Há muito que não entrevíamos tal unanimidade de apoio ao Governo como a que pudemos constar aquando da aprovação da requisição civil dos enfermeiros, o que vem mostrar que o que move os profissionais não é de plena concordância entre os cidadãos. E isto é o busílis da questão porque são estes últimos que configuram o objecto de intervenção da enfermagem.

O que não invalida a justiça das pretensões dos enfermeiros. Estes constituem o pilar do sistema de saúde. Pouca coisa funciona sem eles. Pouco faz sentido sem o seu aval. E este precisa do reconhecimento das pessoas. Os enfermeiros sentem-se órfãos, sofreram humilhações consecutivas e isso dinamiza-os enquanto dissidentes. Pouco tenho a contestar quanto a esta luta. É bem verdade que o modelo da enfermagem é irredutível ao médico, que o enfermeiro é um artífice da salvação de um ser que tem de incluir o paciente como membro decisor.

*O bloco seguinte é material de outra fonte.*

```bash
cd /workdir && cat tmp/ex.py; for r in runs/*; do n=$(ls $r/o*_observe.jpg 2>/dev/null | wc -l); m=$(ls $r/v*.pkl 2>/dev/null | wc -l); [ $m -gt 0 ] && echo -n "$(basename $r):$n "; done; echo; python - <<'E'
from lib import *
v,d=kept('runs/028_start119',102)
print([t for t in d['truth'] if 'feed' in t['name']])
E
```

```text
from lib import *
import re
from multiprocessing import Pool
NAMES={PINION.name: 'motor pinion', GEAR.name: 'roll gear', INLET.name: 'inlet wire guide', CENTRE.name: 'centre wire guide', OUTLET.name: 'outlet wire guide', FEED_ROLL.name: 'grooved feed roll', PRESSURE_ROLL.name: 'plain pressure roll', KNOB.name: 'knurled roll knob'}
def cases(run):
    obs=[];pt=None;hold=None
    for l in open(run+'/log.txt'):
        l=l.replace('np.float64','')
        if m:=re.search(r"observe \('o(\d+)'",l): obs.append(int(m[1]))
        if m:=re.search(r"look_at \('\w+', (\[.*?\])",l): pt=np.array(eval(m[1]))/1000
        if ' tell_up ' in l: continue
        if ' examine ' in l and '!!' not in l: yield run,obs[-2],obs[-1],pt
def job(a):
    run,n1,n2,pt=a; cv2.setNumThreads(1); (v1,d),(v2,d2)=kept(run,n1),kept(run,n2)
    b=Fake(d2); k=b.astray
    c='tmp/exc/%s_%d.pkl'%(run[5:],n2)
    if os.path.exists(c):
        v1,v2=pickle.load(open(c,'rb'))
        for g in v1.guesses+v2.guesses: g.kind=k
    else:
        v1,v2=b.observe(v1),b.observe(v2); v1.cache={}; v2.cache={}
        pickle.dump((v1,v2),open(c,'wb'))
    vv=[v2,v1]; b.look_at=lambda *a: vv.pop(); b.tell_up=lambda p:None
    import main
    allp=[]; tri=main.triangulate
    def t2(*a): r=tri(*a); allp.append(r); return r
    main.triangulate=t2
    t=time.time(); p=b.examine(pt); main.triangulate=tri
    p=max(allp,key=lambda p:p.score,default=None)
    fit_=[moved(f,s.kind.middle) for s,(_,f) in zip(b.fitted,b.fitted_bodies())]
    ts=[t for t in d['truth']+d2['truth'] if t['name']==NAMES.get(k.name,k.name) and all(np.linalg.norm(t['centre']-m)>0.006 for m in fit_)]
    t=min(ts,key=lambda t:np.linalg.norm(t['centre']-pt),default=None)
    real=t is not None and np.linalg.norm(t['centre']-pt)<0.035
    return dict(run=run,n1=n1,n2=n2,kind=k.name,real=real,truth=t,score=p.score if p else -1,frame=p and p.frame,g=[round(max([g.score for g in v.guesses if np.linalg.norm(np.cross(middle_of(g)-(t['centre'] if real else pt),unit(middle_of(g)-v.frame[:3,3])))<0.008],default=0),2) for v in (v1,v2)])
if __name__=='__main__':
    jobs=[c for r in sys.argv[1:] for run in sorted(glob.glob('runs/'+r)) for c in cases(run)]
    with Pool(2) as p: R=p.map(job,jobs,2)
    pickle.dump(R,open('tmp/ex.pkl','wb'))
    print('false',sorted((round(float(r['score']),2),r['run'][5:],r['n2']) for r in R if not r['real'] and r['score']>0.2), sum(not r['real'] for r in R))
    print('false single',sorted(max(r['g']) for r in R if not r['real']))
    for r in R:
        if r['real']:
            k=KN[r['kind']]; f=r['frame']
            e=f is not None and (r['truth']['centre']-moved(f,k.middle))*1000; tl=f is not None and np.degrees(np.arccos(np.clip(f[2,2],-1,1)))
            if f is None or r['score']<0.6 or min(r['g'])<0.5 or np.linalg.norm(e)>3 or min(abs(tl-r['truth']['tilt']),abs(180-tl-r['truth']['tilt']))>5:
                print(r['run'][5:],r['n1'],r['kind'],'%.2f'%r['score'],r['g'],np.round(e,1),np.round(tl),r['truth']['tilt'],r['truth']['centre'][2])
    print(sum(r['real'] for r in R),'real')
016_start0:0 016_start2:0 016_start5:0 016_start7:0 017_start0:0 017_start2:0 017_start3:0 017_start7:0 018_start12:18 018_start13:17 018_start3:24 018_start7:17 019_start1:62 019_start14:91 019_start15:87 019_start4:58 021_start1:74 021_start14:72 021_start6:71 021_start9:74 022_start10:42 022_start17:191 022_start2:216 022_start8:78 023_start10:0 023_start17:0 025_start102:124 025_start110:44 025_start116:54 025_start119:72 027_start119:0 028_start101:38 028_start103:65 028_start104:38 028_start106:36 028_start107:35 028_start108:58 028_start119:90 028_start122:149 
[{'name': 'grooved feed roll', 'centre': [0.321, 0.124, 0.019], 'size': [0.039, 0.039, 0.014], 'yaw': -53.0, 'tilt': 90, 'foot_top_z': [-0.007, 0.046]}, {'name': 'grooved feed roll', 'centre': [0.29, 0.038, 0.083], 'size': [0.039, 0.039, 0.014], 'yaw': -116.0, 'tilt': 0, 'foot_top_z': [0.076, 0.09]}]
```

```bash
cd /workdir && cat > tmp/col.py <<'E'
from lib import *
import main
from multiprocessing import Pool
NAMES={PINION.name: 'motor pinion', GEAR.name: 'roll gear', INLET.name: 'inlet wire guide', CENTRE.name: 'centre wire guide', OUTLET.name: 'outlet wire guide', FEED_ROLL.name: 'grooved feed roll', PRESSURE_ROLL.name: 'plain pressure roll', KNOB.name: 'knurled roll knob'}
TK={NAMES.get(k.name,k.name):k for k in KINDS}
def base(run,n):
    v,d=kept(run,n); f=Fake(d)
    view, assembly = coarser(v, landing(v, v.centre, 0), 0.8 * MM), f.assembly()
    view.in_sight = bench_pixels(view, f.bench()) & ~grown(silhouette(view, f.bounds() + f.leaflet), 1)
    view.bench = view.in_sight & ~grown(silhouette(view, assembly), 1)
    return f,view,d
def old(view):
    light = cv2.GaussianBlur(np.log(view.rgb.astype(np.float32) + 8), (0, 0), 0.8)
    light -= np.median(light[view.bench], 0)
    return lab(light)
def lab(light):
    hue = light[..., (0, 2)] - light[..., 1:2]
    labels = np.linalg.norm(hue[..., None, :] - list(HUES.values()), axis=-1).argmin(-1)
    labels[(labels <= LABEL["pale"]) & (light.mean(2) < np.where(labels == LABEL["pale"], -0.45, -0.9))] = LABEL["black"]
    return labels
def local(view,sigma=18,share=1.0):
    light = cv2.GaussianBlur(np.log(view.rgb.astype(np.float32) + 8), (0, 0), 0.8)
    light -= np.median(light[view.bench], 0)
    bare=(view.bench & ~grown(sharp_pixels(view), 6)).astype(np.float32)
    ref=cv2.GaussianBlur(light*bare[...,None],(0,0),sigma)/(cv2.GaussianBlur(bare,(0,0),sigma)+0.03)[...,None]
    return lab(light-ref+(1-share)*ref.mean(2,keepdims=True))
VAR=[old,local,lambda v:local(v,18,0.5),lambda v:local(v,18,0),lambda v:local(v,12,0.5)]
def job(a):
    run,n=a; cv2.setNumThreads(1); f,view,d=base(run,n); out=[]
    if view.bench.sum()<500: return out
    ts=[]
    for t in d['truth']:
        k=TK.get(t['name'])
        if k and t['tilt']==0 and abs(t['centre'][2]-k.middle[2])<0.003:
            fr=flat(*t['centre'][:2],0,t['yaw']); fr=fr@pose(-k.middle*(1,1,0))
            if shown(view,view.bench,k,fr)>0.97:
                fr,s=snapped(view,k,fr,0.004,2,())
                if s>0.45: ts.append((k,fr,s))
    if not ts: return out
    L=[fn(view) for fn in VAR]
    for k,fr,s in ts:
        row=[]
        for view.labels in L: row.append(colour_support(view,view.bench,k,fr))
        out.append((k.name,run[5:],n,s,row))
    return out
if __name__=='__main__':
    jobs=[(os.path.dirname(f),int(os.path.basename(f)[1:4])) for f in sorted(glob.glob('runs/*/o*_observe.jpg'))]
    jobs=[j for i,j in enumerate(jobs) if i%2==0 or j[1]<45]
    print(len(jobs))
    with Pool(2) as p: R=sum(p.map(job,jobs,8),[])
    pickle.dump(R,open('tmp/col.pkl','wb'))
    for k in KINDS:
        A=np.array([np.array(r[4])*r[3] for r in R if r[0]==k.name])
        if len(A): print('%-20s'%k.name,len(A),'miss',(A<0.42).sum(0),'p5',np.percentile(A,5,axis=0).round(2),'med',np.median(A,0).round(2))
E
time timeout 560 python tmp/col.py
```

O enfermeiro está, actualmente, em estado de orfandade e isto é mau para todos. Porque, se as pretensões dos enfermeiros são justas, não menos justo é o direito dos pacientes à vida e aos cuidados. E o estado de arte mental da enfermagem é de mote a tornar órfãos os próprios utentes. É isto que os enfermeiros não percebem: não vale a pena lutarem por si mesmos se prejudicam a sua relação com os que também têm direitos. Porque, nesta luta, deve estar em jogo menos a saúde do enfermeiro do que a saúde do paciente. Mas o ego dos enfermeiros, justificadamente ferido, está a pôr em perigo a continuidade de um sistema já de si imperfeito.

Este tipo de orgulho é a grande enfermidade dos serviços, ele subsiste irmãmente entre médicos, técnicos de diagnóstico e terapêutica, etc. Todos tentam superar-se, talvez até mais no poder do que nos atributos que deveriam trazer o prestígio. Poucos tentam conquistar o respeito, afirmando a qualidade ínsita do seu modelo, muitos persistem em sub-rogar-se a direitos que crêem ser prévios. Mas, se cedermos em todas as reivindicações, não é o direito dos profissionais que irá perseverar, mas sim o direito dos pacientes, pelo menos dos mais endinheirados, movidos pelo quadro dos resultados. E, curiosamente, ninguém quer ceder a este espírito liberal, que é o que vitaliza muitos privados, onde, no entanto, se ganha menos e se trabalha em condições de precariedade.

E tudo poderia melhorar se os enfermeiros não acusassem mais olhos de ambição do que barriga de merecimento. Peçam, sim, mas sejam razoáveis. Querem este mundo e o outro! Mas não existem só os enfermeiros, existem muitos outros egos, outras liberdades.

E é do ego dos enfermeiros que vem uma fonte importante de preocupação. Este tem acusado a intenção de atropelar tudo e todos, os outros profissionais de saúde incluídos. A bastonária dos enfermeiros, encarada como uma "messias" da enfermagem, figura bem a sua classe. Extravasando certa legitimidade, modera os sindicatos e armadilha as oportunidades de outros agentes. Em jeito de curiosidade, recentemente, opôs-se à consecução de uma Ordem dos Fisioterapeutas; quando os fisioterapeutas exprimiram o seu desagrado na página oficial da Ordem dos Enfermeiros, centenas de comentários foram apagados e os que comentaram viram o seu acesso à página bloqueado.

Não admira que os enfermeiros sejam tão mal-amados, não se trata só da ignorância dos cidadãos, trata-se também da ignorância dos profissionais. Que, em consequência, não se prestigiam junto dos que pretendem servir. Ora, a requisição civil em causa pode, entretanto, constituir um mal. Perante o azedume dos enfermeiros, quem é que deseja ser injectado por estas consciências? Sim, bem sei que, agora, os enfermeiros se armam em mártires. Merecerão, também, os cidadãos ser mártires?